しかし、現実社会でちょっと奇抜な発言や行動をする人、問題行動を起こすような行動をする人物、「コイツめんどくせー人間だな」と感じさせられる人間を観察してみると、あることが共通していることに気づく(僕の個人的な偏見が含まれているので、これを読んで気分を害された場合は申し訳ない)。

 

・フリーランスで活動している人(自由で在りたい。束縛されたくない)。
・自営業の取締役的なポジションにいる人物。
・中小企業、または大企業の社長
・二次元系の文化に傾向している人(ゲーム、アニメ、漫画等)。

 

こういった人たちに共通していると感じられることは、以下のようなこと。

 

「自分は特別な人間である」
「自分は他人の下で働くような人間などではない」
「自分は才能がある(それを信じて出世する)」

…まぁこれは僕自身も含まれていたのだが^v^;

 

自慢ではないが、僕の叔父はそこそこの会社の取締役だ。また、亡くなった祖父も大企業の取締役だった。
この他にもフリーランスで活動している人や、小会社の取締役…みたいな人と触れ合う機会も多い。

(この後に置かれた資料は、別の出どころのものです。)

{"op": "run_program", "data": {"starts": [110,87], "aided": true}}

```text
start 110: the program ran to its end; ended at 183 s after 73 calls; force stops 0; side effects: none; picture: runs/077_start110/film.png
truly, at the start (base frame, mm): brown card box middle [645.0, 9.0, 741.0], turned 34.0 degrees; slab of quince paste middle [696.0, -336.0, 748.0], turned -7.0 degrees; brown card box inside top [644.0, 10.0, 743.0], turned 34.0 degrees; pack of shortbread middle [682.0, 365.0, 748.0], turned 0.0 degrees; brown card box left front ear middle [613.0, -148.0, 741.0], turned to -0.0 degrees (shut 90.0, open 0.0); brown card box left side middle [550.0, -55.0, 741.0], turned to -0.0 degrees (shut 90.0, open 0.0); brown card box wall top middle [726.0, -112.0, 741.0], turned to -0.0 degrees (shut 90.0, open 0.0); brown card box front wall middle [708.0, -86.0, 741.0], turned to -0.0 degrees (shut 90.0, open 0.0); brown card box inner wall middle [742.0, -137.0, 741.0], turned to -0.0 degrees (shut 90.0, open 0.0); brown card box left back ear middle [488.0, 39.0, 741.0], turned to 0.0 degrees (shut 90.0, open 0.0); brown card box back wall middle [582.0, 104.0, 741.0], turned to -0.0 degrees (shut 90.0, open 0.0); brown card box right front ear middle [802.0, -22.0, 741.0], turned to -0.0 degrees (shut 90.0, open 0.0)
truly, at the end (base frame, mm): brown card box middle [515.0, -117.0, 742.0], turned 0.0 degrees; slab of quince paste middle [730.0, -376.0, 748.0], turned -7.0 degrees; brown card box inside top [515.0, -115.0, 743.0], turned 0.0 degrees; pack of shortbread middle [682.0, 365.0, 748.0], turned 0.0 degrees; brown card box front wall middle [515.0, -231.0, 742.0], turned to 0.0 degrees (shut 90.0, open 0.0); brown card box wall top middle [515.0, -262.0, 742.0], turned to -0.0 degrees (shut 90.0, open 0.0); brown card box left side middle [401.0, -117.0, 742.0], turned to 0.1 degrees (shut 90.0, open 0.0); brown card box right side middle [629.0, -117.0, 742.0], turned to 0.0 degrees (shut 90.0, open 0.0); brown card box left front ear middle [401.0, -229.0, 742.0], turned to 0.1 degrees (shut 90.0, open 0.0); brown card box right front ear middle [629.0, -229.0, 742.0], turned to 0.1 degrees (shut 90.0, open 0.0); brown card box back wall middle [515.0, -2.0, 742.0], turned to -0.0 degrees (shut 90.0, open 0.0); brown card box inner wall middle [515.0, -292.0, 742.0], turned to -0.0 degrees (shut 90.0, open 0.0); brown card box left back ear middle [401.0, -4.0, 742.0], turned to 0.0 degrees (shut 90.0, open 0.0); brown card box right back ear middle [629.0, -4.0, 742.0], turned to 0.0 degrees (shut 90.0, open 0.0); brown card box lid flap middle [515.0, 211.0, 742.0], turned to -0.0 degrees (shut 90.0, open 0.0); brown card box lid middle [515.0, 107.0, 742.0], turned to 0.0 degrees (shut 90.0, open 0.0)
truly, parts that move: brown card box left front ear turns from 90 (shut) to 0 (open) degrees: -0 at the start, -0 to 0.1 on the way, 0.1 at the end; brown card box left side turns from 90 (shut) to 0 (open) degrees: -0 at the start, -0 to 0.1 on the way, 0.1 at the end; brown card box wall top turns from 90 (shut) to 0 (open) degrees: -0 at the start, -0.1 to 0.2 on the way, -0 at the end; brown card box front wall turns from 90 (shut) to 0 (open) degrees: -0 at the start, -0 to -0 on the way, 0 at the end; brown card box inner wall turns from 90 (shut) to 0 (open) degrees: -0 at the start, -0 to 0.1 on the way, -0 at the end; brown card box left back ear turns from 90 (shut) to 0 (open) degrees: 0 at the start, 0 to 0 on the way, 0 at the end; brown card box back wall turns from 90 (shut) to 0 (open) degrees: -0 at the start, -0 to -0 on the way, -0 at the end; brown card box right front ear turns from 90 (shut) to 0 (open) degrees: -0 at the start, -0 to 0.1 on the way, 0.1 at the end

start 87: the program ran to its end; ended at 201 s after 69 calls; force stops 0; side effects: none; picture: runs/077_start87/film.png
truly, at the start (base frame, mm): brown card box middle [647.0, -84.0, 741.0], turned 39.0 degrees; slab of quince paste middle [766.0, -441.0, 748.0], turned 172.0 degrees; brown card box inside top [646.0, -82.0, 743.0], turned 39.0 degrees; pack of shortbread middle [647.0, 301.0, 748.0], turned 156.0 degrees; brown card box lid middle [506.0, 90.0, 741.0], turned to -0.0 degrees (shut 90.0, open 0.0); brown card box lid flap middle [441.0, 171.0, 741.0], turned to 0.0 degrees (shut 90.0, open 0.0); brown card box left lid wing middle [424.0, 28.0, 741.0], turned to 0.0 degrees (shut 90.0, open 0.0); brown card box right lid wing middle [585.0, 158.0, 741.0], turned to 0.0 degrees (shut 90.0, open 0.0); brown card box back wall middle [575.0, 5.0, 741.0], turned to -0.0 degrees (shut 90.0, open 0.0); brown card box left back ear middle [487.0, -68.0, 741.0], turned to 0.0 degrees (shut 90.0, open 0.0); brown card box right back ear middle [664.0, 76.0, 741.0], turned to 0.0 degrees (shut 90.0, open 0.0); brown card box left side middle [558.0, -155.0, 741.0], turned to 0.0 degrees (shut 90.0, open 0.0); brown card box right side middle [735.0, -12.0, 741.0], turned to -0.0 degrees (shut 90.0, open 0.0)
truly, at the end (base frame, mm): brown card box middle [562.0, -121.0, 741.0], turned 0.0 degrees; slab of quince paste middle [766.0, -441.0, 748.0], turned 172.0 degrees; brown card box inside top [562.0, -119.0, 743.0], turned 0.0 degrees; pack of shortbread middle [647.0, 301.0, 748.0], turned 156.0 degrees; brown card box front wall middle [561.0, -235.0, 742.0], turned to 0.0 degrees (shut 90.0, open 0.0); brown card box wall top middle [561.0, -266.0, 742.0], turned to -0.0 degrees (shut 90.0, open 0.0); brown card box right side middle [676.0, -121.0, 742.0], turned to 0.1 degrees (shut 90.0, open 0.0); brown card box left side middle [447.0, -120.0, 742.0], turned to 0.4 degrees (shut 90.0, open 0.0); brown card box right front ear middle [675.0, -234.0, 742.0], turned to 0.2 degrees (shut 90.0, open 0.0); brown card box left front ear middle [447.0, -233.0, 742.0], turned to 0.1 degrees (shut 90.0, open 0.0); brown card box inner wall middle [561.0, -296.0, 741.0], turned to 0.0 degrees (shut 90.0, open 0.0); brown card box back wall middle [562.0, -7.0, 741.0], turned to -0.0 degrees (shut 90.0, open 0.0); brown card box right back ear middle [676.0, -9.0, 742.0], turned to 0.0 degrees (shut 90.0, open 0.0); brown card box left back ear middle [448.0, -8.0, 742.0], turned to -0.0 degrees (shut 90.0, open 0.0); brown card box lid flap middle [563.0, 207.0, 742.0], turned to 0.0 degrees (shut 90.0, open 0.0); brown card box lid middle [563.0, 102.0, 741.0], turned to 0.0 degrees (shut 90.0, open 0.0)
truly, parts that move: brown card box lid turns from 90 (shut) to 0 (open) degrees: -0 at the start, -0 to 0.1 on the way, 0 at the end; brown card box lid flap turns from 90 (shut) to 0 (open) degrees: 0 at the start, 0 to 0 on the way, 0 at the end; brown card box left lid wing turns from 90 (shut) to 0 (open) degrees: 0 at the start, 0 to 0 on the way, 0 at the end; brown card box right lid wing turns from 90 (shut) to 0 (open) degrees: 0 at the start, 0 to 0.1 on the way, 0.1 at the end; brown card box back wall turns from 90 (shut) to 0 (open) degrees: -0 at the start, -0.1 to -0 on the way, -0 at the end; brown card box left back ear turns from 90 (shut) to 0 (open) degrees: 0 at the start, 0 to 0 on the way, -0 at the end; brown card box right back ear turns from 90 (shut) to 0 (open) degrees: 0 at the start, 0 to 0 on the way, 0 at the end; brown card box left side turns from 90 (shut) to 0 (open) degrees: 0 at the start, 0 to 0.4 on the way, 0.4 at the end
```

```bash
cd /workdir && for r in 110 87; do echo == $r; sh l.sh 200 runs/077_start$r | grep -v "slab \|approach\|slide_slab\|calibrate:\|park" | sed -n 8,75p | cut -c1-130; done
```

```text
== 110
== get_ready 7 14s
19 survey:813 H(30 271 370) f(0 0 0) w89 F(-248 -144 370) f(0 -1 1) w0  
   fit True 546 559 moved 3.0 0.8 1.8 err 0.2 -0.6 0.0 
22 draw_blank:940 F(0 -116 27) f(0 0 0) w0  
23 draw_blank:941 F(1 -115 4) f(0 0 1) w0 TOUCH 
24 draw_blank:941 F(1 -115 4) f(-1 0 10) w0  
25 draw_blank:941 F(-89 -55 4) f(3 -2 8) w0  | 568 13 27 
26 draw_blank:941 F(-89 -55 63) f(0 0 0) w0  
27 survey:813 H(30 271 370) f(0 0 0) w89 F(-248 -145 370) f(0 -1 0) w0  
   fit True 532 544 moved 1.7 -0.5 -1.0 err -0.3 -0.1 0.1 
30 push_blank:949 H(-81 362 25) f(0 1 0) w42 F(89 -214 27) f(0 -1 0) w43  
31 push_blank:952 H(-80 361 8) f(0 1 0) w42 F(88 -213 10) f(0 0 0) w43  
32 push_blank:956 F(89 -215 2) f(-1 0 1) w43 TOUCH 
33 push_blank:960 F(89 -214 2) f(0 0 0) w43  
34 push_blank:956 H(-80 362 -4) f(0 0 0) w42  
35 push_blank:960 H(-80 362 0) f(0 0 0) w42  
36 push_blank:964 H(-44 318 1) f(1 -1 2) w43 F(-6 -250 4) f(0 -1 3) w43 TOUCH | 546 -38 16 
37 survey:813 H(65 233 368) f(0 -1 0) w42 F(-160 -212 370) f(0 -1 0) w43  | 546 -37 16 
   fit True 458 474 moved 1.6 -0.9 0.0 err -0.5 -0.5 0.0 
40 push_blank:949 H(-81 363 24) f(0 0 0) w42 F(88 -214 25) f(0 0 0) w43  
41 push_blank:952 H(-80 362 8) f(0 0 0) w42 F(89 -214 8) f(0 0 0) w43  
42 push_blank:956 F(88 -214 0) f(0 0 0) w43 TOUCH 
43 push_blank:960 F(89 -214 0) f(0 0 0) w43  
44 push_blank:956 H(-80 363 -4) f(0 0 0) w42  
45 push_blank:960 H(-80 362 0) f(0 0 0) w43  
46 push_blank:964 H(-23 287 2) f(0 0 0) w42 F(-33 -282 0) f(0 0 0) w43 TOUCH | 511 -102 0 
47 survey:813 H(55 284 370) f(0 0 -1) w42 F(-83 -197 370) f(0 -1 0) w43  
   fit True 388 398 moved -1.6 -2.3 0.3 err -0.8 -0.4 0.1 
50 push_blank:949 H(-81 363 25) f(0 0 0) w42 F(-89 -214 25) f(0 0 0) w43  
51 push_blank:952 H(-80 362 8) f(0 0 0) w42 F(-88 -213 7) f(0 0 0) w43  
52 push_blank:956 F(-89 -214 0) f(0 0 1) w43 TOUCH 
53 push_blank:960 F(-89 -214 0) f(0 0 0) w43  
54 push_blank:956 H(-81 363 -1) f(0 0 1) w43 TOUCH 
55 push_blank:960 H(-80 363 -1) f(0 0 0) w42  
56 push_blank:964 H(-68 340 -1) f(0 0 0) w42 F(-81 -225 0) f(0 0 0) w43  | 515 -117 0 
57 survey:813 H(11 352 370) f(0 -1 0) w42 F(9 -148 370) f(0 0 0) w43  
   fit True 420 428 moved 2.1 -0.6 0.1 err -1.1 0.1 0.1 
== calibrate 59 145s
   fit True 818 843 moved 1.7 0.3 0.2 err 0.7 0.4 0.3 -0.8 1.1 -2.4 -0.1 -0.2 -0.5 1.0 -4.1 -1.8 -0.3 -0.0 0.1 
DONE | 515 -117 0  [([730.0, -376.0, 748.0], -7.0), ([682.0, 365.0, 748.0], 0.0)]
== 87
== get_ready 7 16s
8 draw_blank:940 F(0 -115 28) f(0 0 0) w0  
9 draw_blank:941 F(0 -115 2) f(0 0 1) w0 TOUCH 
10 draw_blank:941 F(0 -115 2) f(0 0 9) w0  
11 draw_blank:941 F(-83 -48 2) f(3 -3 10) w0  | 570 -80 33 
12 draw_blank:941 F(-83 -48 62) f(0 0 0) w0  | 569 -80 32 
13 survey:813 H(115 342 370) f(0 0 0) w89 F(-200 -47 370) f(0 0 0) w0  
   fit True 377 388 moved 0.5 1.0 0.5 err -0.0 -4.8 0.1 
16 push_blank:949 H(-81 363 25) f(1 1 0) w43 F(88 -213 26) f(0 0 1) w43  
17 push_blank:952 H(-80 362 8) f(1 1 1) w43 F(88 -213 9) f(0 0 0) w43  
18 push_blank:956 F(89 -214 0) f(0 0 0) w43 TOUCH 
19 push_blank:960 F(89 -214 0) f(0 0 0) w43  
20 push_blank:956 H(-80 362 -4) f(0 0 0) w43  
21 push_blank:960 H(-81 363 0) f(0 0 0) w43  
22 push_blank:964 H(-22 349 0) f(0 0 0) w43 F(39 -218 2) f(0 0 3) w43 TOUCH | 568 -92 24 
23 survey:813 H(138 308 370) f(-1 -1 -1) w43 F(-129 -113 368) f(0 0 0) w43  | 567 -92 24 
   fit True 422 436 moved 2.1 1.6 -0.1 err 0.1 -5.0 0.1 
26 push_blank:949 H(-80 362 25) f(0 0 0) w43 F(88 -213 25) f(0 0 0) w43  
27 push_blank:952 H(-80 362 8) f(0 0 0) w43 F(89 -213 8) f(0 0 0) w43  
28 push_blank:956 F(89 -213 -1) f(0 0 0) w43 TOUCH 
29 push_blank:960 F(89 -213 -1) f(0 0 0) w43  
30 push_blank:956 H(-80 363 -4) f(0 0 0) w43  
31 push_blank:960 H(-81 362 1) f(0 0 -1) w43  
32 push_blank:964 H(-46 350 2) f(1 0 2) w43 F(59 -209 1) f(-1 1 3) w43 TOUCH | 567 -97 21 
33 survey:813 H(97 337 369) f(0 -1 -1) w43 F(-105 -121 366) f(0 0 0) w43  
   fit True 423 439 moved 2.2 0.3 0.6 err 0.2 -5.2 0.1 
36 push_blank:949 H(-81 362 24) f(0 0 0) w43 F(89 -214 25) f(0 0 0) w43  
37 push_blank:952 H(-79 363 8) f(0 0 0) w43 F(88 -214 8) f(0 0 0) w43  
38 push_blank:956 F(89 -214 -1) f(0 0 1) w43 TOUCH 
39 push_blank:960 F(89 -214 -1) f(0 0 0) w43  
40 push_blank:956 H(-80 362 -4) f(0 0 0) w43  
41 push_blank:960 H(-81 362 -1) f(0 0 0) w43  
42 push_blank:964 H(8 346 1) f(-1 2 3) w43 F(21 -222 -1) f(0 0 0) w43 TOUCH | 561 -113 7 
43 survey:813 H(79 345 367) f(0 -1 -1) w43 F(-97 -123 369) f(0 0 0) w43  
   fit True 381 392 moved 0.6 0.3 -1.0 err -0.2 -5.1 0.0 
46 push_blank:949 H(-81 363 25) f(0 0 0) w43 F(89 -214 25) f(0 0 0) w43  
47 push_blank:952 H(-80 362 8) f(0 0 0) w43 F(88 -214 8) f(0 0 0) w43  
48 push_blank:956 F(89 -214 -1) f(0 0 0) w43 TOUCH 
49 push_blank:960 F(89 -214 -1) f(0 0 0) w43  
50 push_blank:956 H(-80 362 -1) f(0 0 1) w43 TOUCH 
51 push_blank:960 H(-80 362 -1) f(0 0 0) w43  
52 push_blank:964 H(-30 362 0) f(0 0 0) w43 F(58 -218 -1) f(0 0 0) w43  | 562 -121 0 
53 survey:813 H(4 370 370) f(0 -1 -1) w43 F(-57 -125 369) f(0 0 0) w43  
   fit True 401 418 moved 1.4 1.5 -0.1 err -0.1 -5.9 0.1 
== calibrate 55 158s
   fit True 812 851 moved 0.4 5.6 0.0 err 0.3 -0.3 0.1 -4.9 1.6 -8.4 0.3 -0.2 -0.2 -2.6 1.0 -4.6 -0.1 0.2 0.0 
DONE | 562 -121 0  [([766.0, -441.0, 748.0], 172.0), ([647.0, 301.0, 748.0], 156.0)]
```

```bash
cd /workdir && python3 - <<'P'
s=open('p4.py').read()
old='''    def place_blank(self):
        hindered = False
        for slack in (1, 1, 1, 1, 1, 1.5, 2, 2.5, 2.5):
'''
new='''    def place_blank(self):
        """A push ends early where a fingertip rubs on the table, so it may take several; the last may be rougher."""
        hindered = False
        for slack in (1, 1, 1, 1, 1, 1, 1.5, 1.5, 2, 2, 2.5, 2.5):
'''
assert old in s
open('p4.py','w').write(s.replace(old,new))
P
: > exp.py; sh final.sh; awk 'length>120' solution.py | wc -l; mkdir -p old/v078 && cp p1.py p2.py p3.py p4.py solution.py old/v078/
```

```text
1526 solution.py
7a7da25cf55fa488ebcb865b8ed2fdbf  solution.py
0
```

しかし、こういった人たちは少々気難しい人格をしている場合が多く、申し訳ないが、長い時間一緒に過ごしたいと思えるような人物ではなかった。だってすぐ怒るしピリピリしてるし、見栄っ張りでめんどくさいんだもんw

 

—妄想を信じ、自分の才能を信じて結果を出し、社会的ポジションと収入を得ることに成功する。
しかし人格が災いし、家族には見放されるような人間になる—

 

これは僕の祖父のことだが、祖父の生き様を見ていて感じることがあった。
それは、「自分は特別な人間である」という幻想を信じ切って成果を出したとしても、それはまやかしであることに気づけないのであれば、周りにいる人を不幸にしてしまう危険性がある、ということだ。

 

現実と非現実的なことを区別できるほど、脳は器用に作られていないんじゃなかろうか。

テレビ等のメディアが出現してから何年になるだろうか?50年?100年?
100年で人間の世代って何代入れ替わる?1代や2代そこらだよね。

詳しくはわからないけれど、「脳みそってそんな短期間で超絶な進化をするのか?」と考えてみると…って実はまだまだアナログなシステムなんじゃないかと思えてしまう。

 

そりゃ外部の情報と自分の思考を区別できないのは当たり前か…とも考えられる。
現代を生きる僕たちの”脳”について、ついつい「俺たちは最新の脳(思考)をしているんだぜ」と解釈してしまいがち。
でも実は、数百年くらい前から大してアップデートされていないのではないか…と考えてみると、ちょっと頭がモヤモヤしてくる。

 

今を生きる僕たち現代人の脳と、江戸時代の人々の脳は大して進化していない。
そう考えてみると何だか不思議。僕たち現代人は何ら特別でもないし、最新でもなかったりして。

メディア、漫画、ネット、動画、ゲーム、ドラマ…。こういうものに触れすぎると、脳がパニックを起こして「自分は特別な人間である」という幻想に苛まされるてしまう危険性があるんじゃなかろうか。